El populismo de derecha crece siempre de la mano de la inseguridad económica que, evidentemente, se reducirá gravando a los ricos para financiar servicios públicos de calidad, una red de seguridad más sólida y, por supuesto, garantizar la renta básica universal.

Es evidente y no tiene discusión alguna que la reducción de la desigualdad fortalece la salud y fomenta mayores niveles de confianza y tolerancia, una mejor salud mental y menos delincuencia. 

Por otro lado, ¿los ricos realmente merecen sus inmensas fortunas? La respuesta estándar de la izquierda es que no existe nada parecido a un campo de juego nivelado. Las herencias, las escuelas privadas y todo tipo de privilegios dan a los ricos una enorme e injusta ventaja. Los pobres heredan todo tipo de desventajas, desde la pobreza hasta el sexismo y el racismo.

El problema más básico con la meritocracia es aún más profundo. Los altos niveles de desempeño económico nunca provienen de esfuerzos individuales. Toda producción, en su raíz, descansa sobre un proceso fundamentalmente social y colaborativo.

Toda la producción de mercado se basa en el trabajo y el cuidado humano y ambiental de fondo que hacen posible que la producción suceda en primer lugar.

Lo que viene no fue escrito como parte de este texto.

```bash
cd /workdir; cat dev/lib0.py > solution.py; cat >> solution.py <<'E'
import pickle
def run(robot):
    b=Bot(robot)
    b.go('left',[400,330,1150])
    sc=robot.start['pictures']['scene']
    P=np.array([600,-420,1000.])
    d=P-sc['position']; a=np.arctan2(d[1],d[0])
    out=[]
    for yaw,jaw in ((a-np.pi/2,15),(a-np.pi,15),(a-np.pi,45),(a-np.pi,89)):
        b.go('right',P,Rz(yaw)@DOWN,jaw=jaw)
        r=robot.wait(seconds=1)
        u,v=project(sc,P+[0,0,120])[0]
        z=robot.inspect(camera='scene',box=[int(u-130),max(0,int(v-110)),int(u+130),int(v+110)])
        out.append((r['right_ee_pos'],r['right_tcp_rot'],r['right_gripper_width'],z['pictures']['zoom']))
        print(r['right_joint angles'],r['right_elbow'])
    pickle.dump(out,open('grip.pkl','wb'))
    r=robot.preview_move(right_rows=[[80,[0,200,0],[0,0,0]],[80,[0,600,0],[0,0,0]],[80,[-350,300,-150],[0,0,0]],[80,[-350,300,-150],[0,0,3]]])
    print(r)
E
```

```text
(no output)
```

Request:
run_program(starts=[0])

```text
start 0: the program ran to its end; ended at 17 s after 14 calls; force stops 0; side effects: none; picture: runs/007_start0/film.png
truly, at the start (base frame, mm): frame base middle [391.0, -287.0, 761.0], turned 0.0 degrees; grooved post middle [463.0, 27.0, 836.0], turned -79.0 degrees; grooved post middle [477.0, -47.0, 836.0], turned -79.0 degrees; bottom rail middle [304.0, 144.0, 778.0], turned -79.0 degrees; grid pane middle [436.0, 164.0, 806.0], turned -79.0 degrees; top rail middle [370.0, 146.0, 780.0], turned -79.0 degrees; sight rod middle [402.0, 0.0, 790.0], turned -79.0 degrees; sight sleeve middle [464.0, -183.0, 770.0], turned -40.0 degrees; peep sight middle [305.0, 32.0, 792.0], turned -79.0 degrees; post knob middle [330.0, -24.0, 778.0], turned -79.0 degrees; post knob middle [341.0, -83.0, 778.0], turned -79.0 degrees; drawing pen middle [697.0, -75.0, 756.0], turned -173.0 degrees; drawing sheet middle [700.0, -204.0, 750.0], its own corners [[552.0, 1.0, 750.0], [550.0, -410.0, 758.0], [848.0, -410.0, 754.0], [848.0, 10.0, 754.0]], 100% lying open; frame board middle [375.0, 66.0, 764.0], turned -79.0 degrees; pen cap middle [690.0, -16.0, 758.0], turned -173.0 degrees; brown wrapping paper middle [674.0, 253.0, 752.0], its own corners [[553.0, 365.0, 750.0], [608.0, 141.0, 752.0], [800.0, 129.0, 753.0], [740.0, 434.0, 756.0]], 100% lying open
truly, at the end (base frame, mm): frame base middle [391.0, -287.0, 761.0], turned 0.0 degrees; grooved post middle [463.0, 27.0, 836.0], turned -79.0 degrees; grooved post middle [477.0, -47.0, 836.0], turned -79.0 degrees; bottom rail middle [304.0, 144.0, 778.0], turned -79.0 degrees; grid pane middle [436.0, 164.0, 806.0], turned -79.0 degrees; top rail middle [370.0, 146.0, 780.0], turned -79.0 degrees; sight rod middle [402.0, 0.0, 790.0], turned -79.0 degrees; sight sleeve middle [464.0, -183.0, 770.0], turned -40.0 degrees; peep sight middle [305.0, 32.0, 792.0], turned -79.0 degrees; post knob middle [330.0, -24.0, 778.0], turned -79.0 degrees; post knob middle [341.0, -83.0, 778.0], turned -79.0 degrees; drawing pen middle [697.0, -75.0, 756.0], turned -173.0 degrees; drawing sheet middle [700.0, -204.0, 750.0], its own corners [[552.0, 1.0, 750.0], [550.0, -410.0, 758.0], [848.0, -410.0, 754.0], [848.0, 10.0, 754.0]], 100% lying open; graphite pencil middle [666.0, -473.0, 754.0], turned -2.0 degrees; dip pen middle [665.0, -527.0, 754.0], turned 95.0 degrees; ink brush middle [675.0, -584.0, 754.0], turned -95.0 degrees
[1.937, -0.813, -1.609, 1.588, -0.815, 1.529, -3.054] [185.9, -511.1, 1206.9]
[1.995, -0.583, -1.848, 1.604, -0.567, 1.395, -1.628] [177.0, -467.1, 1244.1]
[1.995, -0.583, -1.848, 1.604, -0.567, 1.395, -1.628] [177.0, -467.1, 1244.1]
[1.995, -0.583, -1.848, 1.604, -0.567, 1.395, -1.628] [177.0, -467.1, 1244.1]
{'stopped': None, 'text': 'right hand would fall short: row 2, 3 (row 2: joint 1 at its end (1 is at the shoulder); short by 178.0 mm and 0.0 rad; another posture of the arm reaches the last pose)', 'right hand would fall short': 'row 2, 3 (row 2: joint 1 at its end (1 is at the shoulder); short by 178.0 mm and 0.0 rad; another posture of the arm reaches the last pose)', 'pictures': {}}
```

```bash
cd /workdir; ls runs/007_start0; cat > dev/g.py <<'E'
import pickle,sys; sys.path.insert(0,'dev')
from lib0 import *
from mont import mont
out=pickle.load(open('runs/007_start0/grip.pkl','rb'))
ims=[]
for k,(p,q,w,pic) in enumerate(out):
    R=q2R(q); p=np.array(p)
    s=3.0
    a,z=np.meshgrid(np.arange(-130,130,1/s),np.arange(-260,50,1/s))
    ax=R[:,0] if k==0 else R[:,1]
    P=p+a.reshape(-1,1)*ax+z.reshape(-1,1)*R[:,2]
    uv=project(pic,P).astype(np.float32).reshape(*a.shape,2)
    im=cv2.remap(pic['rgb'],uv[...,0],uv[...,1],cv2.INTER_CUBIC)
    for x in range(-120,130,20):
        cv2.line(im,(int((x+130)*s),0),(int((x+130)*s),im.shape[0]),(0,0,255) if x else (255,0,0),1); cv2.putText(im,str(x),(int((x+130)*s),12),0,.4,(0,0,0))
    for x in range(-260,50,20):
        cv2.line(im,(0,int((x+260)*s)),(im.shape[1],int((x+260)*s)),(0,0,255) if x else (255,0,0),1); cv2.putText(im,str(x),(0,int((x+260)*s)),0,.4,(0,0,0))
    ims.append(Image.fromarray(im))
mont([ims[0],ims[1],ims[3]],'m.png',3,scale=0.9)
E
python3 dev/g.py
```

Bill Gates, de Microsoft, se benefició de una red de padres y maestros que lo cuidaron y socializaron. Se benefició de las comunidades seguras, limpias y pacíficas en las que vivió, de las generaciones de científicos e ingenieros informáticos que crearon el vasto edificio intelectual sobre el que construyó su imperio, así como de los innumerables trabajadores que apoyaron a esos científicos e ingenieros.

Gates también se benefició personalmente de una infraestructura legal que hizo posible la protección de los derechos de autor, así como las leyes de «primacía de los accionistas» que le permitieron apropiarse de la mayor parte del valor creado por sus trabajadores y, al mismo tiempo, privar a esos mismos trabajadores de cualquier voz en el gobierno de la empresa. Gates no creó la infraestructura vasta y productiva de la economía estadounidense y, por lo tanto, no merece las recompensas que se derivan de ella.

En general, el 99 por ciento de los ingresos del 0,1% de la población no se puede atribuir al esfuerzo o talento individual de las personas ricas. La verdadera fuente del 99 por ciento de su riqueza es el trabajo de otras personas, una realidad que hace que su riqueza sea abrumadoramente inmerecida.

El ser humano no necesita a los asombrosamente ricos. De hecho, estaría mucho mejor sin ellos.